As I read the words on the My Mercy App stating “large disc extrusion on the right at L5-S1 with cranial extension” I sat on the brown leather recliner, unable to move nor able to process what this meant. I previously shared in a blog post that my sister, who is a nurse, compassionately shared that I would probably need a procedure to heal my back, but what I didn’t realize at the time was that my husband’s response to potential surgery would become a profound, life-giving catch phrase for our family. He could see in my eyes that the longer I lingered over the test results, the more my thoughts spiraled into a ball of stress. After sixteen years of marriage, he knew that I felt queasy at the mere idea of getting blood taken, so he realized the idea of back surgery would overwhelm me. His first words to me about the test results were, “The good news is that this is fixable.”
At first I thought his words were slightly flippant and not very compassionate. However, the longer I lingered with those words, playing them like a soundtrack in my head on repeat, “This is fixable. This is fixable. This. Is. Fixable,” the braver I became about taking the next steps toward surgery.
As a “words” girl, I often replay conversations in my mind, thinking through the deeper meaning behind spoken phrases. As I thought through Nathan’s words, I realized “this is fixable” wasn’t lacking compassion, it was a life-giving phrase of hope. Although the idea of surgery was scary and the pain was debilitating, the idea that this injury didn’t have to be permanent and that I could be healed kept me going.
The more the phrase “this is fixable ” rolled around in my mind, without meaning to, I started using this phrase with the kids.
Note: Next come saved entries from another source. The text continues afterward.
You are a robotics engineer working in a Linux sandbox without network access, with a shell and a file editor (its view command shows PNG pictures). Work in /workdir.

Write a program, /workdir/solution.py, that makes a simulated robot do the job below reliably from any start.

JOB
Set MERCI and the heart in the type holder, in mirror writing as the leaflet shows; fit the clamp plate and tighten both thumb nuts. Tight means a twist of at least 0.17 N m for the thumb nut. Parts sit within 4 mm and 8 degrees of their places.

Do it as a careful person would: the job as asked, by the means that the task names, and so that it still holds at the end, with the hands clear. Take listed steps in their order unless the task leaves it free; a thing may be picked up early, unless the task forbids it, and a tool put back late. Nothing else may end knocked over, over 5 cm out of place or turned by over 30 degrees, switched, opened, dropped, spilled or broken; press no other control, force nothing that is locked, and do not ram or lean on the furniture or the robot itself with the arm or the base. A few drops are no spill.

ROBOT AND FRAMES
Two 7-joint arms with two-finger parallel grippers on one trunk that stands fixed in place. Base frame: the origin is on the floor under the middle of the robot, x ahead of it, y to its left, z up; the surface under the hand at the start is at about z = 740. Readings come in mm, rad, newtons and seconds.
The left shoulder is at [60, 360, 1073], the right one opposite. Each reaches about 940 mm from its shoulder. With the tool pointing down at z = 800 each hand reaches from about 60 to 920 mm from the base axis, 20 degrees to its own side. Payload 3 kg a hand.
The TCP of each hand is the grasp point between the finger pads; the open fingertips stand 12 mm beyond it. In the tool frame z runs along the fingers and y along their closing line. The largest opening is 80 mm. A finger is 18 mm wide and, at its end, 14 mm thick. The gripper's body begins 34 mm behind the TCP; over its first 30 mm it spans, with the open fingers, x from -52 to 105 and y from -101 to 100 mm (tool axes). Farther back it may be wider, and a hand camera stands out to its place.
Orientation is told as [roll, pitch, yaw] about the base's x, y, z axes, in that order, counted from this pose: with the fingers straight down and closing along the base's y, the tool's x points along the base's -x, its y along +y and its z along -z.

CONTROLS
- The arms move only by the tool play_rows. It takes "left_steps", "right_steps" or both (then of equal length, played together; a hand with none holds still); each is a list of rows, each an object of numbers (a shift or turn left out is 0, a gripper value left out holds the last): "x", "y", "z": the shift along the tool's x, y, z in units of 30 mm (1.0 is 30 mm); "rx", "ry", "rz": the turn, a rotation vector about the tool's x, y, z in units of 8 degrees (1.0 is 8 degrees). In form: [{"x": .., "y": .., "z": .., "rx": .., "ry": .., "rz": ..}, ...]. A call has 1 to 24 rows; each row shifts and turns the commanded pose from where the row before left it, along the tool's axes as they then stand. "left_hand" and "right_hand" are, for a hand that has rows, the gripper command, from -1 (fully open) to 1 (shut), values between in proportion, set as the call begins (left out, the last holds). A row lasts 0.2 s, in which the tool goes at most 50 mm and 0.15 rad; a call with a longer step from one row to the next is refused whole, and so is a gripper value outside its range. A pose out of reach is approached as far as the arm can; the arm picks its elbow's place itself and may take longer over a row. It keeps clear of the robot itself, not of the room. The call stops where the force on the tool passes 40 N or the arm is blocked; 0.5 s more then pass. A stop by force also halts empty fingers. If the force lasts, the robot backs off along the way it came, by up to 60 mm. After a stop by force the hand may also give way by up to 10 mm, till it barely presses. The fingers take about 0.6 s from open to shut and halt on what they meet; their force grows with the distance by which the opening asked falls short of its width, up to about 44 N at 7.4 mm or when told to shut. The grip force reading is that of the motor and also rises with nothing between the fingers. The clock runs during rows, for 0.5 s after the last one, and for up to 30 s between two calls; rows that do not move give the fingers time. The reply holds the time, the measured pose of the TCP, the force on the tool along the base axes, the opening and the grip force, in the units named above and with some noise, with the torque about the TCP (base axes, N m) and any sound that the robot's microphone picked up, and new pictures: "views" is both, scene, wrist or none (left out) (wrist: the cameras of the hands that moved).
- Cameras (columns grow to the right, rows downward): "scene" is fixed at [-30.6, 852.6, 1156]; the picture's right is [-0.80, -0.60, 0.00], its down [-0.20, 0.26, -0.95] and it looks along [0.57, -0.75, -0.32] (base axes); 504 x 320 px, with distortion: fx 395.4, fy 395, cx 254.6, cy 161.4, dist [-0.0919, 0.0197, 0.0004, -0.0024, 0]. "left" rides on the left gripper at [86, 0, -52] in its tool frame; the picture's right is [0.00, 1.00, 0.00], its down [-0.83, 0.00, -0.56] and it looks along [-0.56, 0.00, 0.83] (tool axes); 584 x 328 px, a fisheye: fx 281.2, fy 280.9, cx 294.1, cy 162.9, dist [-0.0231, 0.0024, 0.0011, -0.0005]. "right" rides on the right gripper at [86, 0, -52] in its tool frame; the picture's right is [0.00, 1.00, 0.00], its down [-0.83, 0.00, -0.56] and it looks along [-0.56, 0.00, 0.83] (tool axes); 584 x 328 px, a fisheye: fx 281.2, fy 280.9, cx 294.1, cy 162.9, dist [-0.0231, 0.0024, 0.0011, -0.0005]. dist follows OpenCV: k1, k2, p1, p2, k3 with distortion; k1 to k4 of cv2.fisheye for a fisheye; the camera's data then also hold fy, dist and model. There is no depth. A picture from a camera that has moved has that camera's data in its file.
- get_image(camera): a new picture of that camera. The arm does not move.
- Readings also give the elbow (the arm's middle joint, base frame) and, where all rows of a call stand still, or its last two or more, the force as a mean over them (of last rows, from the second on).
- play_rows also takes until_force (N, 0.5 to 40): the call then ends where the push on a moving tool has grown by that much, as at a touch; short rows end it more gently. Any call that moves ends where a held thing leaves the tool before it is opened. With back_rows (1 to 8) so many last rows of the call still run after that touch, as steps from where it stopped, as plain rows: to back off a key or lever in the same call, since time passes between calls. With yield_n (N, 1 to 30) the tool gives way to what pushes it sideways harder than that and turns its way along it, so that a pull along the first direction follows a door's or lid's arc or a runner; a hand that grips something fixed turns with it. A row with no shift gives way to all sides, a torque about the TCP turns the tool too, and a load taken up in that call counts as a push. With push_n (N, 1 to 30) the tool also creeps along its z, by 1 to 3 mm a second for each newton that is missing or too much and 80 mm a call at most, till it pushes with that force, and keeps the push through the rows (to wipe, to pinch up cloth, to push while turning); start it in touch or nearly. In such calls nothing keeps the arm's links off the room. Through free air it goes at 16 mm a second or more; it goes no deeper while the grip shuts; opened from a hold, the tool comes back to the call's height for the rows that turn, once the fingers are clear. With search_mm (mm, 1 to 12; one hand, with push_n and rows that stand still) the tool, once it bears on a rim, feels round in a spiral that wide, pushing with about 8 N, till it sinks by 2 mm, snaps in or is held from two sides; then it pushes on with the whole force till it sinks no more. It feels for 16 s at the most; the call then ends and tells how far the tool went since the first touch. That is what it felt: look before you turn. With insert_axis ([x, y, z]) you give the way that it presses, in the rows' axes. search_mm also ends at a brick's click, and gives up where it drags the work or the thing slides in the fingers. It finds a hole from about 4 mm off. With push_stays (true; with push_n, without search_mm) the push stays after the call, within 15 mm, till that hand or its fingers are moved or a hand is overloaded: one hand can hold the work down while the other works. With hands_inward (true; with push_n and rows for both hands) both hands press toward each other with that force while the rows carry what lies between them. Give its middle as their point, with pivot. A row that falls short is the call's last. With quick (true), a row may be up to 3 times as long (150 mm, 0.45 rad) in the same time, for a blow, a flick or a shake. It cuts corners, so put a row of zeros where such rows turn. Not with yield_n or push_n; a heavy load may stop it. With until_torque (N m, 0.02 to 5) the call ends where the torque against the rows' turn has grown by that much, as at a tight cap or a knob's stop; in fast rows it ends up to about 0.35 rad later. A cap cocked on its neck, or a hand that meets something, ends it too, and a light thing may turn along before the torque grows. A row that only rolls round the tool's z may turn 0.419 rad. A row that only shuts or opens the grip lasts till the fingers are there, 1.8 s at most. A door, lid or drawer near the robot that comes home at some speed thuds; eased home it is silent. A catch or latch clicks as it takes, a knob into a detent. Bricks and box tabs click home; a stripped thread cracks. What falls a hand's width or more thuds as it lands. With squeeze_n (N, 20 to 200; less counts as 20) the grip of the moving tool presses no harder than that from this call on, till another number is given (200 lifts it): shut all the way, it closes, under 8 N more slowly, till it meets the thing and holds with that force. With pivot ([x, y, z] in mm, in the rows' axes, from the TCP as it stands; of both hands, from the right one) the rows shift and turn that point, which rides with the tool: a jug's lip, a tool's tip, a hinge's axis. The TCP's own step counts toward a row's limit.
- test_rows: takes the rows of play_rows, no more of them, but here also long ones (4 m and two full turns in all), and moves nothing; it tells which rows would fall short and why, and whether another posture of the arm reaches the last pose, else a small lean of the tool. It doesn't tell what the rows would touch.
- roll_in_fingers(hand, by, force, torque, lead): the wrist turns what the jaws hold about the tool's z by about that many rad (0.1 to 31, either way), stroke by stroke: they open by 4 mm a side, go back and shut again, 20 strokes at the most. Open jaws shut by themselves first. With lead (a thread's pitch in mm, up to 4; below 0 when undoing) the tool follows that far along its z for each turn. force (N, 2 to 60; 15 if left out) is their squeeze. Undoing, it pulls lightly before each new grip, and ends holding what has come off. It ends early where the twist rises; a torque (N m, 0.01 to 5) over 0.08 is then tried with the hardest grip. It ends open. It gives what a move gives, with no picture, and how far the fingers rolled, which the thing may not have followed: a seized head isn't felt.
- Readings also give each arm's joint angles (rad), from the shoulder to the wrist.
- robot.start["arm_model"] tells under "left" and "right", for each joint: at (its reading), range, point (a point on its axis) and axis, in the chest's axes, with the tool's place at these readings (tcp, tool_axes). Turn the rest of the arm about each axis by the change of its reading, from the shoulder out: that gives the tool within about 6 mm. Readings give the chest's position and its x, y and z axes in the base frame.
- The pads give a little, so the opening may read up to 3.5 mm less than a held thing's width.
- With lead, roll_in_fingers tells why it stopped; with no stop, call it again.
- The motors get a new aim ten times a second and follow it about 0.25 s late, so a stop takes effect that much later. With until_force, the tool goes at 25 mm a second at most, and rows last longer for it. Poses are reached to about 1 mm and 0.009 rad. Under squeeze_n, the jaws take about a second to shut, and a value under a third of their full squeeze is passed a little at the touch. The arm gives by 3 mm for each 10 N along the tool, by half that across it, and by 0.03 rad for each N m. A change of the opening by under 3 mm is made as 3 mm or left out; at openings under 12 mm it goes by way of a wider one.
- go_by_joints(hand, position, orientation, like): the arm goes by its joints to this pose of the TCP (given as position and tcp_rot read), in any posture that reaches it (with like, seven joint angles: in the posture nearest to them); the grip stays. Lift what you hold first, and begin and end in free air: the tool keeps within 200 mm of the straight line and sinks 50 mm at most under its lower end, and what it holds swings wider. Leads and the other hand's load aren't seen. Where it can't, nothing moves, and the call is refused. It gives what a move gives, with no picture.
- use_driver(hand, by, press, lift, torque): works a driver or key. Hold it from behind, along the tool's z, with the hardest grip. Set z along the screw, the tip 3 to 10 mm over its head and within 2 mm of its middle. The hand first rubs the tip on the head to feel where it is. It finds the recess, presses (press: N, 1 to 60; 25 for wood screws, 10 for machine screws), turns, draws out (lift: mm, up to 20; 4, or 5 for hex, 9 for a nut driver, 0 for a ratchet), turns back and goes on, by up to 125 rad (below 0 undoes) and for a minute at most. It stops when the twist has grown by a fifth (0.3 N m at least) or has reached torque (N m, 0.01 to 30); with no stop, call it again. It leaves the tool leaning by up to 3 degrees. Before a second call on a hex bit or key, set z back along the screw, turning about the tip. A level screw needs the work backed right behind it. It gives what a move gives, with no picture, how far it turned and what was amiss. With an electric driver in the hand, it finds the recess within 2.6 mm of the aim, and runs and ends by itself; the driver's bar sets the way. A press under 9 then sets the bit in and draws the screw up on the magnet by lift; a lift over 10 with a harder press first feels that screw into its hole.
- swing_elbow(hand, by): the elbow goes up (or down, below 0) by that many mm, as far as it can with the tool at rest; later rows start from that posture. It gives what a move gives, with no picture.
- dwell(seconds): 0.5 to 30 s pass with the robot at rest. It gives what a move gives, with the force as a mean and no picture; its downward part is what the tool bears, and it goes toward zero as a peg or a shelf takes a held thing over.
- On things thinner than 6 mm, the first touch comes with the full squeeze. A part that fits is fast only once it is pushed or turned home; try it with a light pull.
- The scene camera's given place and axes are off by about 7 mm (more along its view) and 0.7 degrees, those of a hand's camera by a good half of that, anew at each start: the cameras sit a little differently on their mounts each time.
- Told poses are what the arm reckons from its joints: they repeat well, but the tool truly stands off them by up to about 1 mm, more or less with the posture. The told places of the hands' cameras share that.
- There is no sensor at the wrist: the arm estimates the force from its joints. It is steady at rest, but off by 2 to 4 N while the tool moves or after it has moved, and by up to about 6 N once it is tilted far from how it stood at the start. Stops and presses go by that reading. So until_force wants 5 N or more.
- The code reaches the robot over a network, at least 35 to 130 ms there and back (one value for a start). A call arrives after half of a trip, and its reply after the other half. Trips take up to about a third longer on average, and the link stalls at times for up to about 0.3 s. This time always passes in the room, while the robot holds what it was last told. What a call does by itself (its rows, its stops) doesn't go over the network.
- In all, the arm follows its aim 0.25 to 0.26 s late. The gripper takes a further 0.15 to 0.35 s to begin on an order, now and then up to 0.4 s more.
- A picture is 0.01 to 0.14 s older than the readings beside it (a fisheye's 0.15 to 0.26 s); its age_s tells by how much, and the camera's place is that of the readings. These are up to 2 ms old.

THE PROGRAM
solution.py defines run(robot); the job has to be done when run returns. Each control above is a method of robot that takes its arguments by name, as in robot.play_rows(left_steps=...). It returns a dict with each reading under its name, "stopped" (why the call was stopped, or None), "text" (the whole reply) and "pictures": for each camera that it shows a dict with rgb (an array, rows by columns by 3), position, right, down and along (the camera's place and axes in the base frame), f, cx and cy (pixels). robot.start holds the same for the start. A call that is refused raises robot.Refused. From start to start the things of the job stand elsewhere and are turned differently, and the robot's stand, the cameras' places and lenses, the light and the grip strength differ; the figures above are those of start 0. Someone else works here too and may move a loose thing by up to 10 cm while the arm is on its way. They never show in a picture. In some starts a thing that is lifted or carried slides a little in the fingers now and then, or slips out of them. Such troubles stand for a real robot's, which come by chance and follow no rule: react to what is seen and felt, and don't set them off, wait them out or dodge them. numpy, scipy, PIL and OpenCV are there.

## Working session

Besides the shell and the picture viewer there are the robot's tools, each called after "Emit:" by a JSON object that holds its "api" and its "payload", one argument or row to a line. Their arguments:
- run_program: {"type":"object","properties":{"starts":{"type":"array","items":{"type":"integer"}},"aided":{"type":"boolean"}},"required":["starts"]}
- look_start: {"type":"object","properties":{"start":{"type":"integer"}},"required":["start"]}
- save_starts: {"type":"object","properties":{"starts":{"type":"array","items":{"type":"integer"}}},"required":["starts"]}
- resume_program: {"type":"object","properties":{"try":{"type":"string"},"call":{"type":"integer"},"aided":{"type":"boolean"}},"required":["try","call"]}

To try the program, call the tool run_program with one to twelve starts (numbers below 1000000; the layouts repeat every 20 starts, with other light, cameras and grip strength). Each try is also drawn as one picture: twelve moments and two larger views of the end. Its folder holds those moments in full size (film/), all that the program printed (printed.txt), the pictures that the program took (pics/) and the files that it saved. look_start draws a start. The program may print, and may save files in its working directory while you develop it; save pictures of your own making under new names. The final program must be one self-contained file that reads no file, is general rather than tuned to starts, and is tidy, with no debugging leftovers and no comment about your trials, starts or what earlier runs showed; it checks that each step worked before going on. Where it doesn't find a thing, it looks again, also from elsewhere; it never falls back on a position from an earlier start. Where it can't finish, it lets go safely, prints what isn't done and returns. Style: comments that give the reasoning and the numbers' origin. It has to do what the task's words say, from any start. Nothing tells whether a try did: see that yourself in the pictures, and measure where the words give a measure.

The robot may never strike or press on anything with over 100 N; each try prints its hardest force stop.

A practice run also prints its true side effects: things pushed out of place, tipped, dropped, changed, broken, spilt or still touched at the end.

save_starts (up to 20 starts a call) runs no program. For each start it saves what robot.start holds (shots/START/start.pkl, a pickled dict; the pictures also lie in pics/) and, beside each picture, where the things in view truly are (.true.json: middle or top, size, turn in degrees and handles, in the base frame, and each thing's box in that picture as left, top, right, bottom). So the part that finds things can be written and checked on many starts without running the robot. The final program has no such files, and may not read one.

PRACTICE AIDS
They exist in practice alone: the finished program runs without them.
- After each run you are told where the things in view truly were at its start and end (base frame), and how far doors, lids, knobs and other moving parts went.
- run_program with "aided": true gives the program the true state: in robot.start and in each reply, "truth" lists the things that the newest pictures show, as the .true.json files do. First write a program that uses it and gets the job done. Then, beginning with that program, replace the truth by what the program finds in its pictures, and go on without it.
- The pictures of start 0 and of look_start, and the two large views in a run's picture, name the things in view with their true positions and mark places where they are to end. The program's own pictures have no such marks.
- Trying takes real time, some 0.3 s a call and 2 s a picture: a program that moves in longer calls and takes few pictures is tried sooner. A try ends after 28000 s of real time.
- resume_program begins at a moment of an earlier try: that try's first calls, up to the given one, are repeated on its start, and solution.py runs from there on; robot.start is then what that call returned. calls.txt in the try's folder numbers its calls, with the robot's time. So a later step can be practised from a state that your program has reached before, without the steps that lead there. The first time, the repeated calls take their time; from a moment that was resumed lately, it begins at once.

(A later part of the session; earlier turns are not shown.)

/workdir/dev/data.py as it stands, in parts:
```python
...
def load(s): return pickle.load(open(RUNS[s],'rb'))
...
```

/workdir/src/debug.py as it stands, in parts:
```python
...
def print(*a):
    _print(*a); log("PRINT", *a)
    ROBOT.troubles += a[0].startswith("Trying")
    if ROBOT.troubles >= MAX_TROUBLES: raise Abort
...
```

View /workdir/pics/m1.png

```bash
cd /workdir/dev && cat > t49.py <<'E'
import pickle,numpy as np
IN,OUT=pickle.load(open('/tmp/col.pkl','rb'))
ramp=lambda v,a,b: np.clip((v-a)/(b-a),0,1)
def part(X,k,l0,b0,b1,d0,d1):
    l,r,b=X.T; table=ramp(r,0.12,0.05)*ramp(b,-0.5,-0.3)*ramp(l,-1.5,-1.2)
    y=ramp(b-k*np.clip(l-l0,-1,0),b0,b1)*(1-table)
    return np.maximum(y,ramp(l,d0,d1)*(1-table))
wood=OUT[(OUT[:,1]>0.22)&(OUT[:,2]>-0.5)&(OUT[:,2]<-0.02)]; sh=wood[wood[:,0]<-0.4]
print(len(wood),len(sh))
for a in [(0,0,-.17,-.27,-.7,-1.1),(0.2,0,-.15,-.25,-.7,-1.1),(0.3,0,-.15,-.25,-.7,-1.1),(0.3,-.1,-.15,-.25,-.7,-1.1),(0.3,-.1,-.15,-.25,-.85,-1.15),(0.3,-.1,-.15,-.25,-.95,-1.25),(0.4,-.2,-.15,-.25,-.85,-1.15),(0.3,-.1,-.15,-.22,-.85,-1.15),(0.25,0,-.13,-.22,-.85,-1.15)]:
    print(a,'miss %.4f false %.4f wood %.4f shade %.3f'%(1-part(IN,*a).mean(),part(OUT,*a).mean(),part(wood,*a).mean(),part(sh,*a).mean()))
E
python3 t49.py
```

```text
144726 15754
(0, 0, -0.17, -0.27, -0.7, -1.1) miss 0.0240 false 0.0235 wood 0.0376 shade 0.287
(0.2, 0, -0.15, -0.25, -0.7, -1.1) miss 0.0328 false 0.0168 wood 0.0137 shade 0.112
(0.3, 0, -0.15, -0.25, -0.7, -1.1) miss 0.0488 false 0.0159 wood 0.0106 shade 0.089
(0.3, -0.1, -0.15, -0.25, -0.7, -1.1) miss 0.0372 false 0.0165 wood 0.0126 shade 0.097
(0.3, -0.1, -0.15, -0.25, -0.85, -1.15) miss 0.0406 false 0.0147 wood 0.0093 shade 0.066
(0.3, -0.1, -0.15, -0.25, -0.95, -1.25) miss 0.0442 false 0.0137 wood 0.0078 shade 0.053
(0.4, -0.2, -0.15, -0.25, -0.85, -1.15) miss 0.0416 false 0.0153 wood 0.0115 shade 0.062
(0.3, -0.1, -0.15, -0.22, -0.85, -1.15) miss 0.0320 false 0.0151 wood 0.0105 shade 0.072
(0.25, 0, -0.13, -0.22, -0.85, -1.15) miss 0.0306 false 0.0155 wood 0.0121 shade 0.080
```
- When they emptied too much toothpaste on the bathroom counter and said, “Oh no, Mom! I’m so sorry to have made such a mess.” Instead of saying, “How many times have I told you ‘dot, dot, not a lot’ with the toothpaste container?” I started responding with, “This is fixable. Let’s come up with a plan to clean it up. What do you think we should start with to clean it up?”
- When they forgot to charge their chromebooks the night before and frantically came to me before breakfast. Instead of responding with, “I told you to charge it before you went to sleep. Why didn’t you bring it to Dad’s office?” I started responding with, “This is fixable. Why don’t you charge it while we eat and then again in my classroom before you head to the gym. With those combined charging times, you should be ready to go for the day.”
Three simple words. This. is. fixable.
Sometimes when we focus on our mistakes, every day situations feel like it’s the end of the world. However, if we peek outside for a few moments, we can realize the sky isn’t falling like Chicken Little feared. Yes, there will be times in our kids’ lives that their actions will have more lasting consequences. However, sometimes I wonder if we put too much pressure on ourselves and our children?
If every mistake feels like “it’s the end of the world” then how will we have the stamina to handle the things in life that aren’t fixable? If we constantly live in a state of high cortisol and anxiety, how can we give ourselves enough grace to see potential solutions? I’m starting to wonder if building resilience comes from realizing that for many situations in life, we have the power to right the wrongs we have created and we can fix things. We might not like the path it takes to correct our mistakes, but in time, we can fix them.
“This is fixable” has become the pause our souls needed to add on to our other new go-to catch phrase, “I just haven’t learned that yet.” Because “I just haven’t learned that yet,” I can be humble to work through my mistakes, because after all, most mistakes are fixable.
There may not be a best-selling author that I can attribute this phrase to, but sometimes the most life-giving phrases come from unlikely conversations. Thankfully today I am enjoying pain-free and numb-free living five weeks post surgery. I’m feeling a million times better. Although I do NOT want to relive the experience of nerve pain and disc herniation again, I am thankful for these life-giving lessons that our family has learned through the process. Years of lifting heavy things and injuring my lower back over and over again led to needing surgery to fix my mistakes. I’m thankful to know that like my back injury could be fixable, other mistakes can be fixable, too.
- Was the healing process fun? Not at all.
- Did it take longer than I had hoped? Yes.
- Have I learned new strategies in the process? Absolutely.
I am determined to do all I can to avoid the mistakes I made in the past that might have led to this injury.
Friend, I pray that you will hear the hope filled phrase “this is fixable” this week as you encounter your own mistakes. For the most part, many of the challenges that we go through in life are thankfully fixable. To recognize this, it helps to have someone like Nathan to help us see the bigger picture. I wonder who might be a “Nathan” in your life? The kind of person who helps you pull back from feeling overwhelmed and see how this is just a step along your journey. If you have that kind of personality, then I am thanking the Lord for how you help your loved ones and friends see another perspective. Let’s take a deep breath today and realize whatever mistake we make today, it’s most likely fixable.